You can find the two values $z_1$ and $z_2$ from a cdf table for the standard normal distribution. Then you'll have two equations in two unknowns. Solve those for $\mu$ and $\sigma$.

For example, to find $z_1$ and $z_2$, you can use the calculator here.
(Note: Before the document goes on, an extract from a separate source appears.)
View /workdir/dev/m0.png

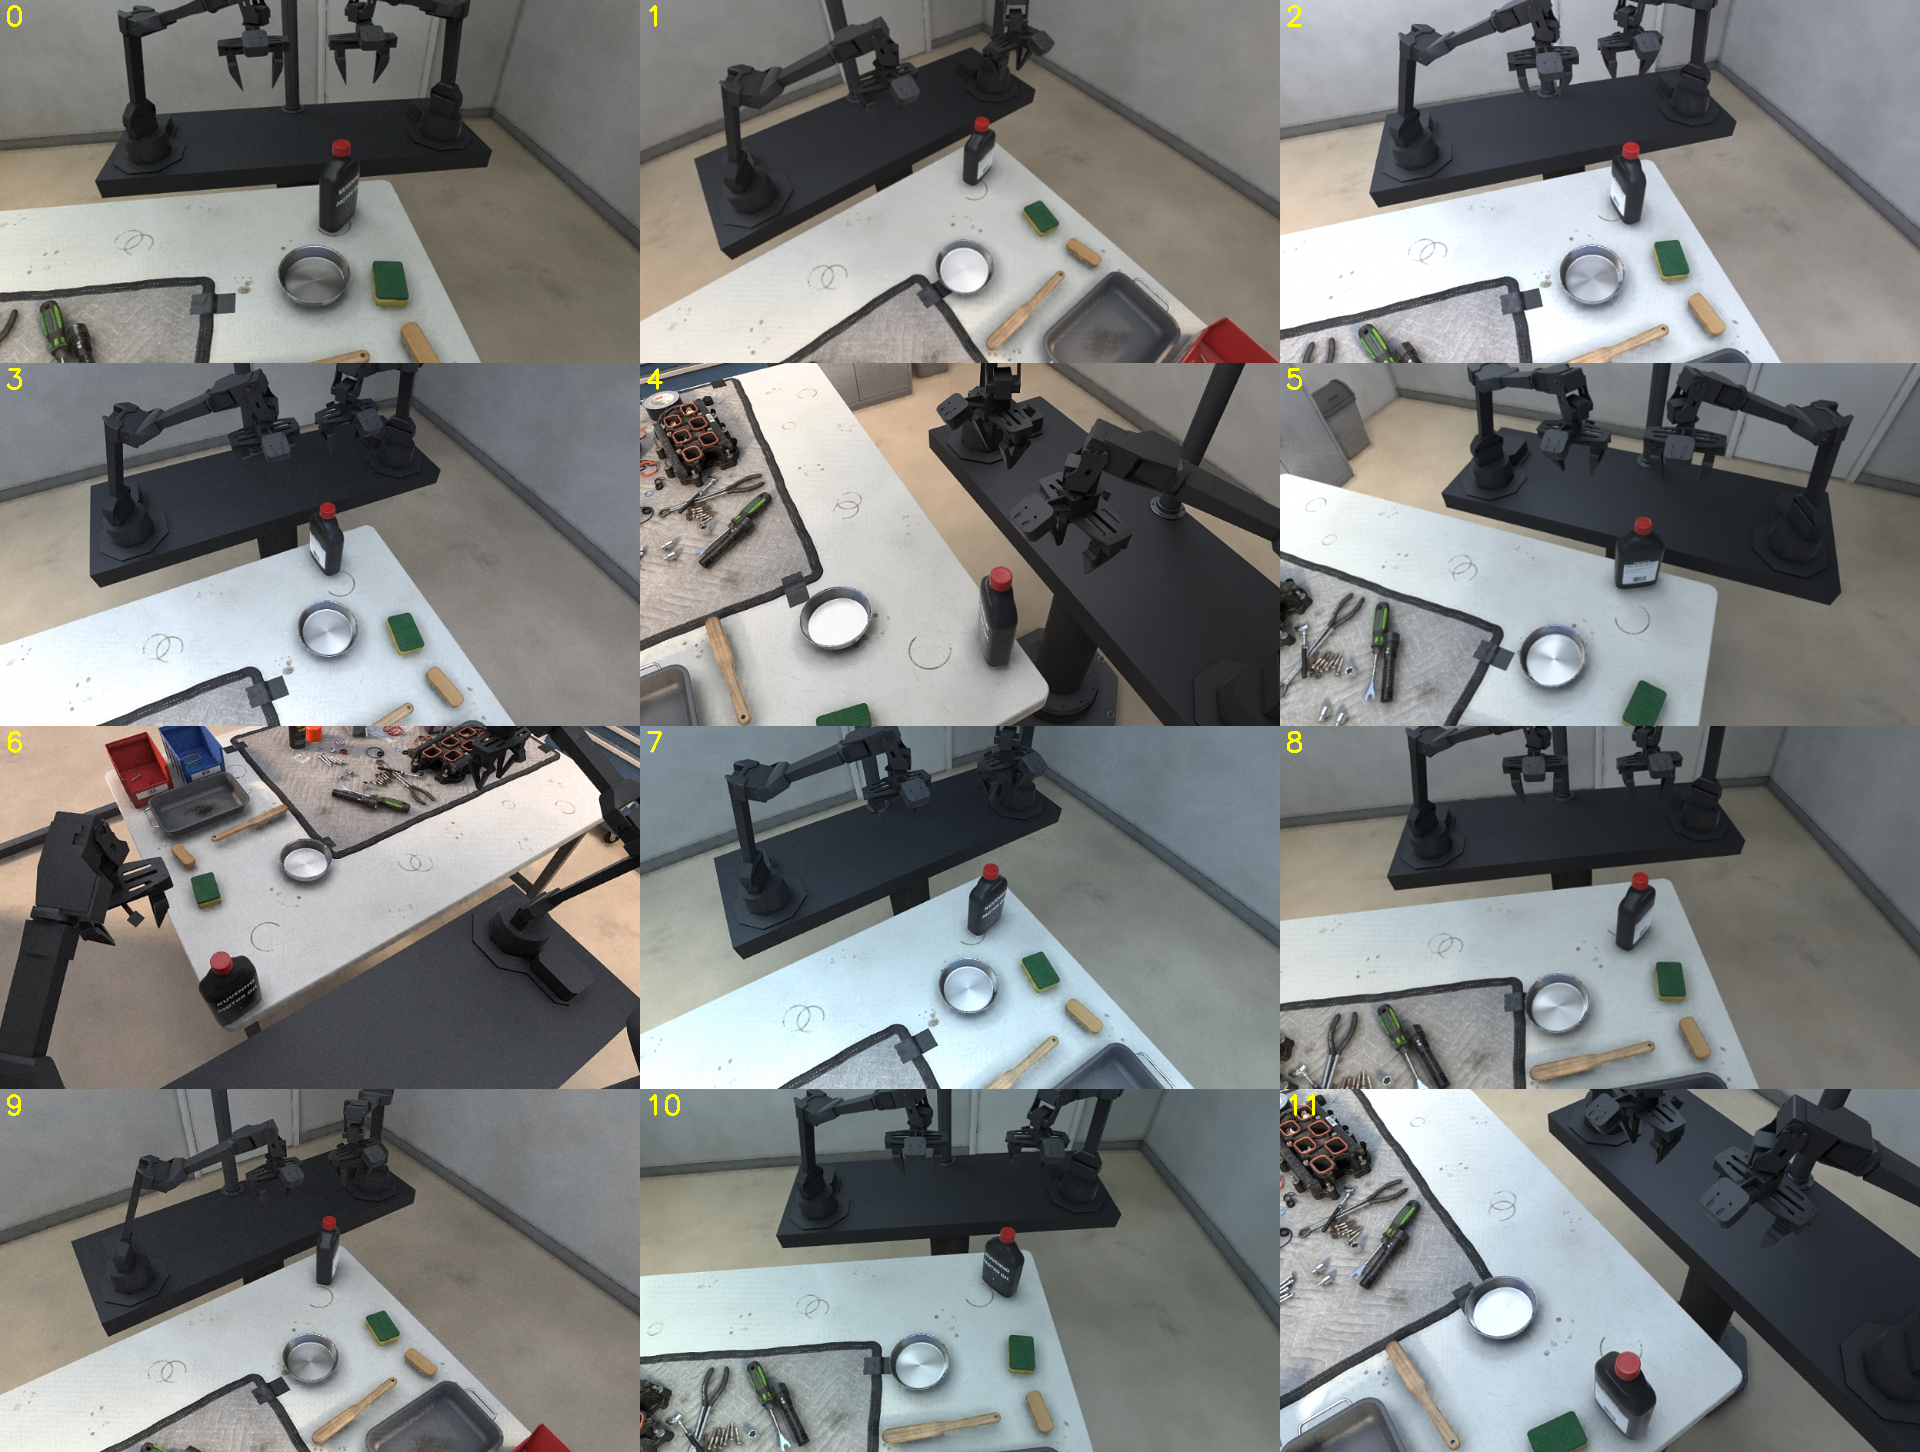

It gives the value $z$ such that $P[Z<z]=a$, where you input $a$.

To use the calculator for the first equation first write $$\textstyle P\bigl[\,Z<\underbrace{31-\mu\over\sigma}_{z_1}\,\bigr]=1-P\bigl[\,Z>{31-\mu\over\sigma}\,\bigr] =1-.2743=.7257.$$ You input $a=.7257$, and it returns $z_1\approx.59986$.

To use the calculator for the second equation, $$\textstyle P\bigl[\,Z<\underbrace{39-\mu\over\sigma}_{z_2}\,\bigr]= .9192,$$ input $a=.9192$, the calculator returns $z_2\approx1.3997$.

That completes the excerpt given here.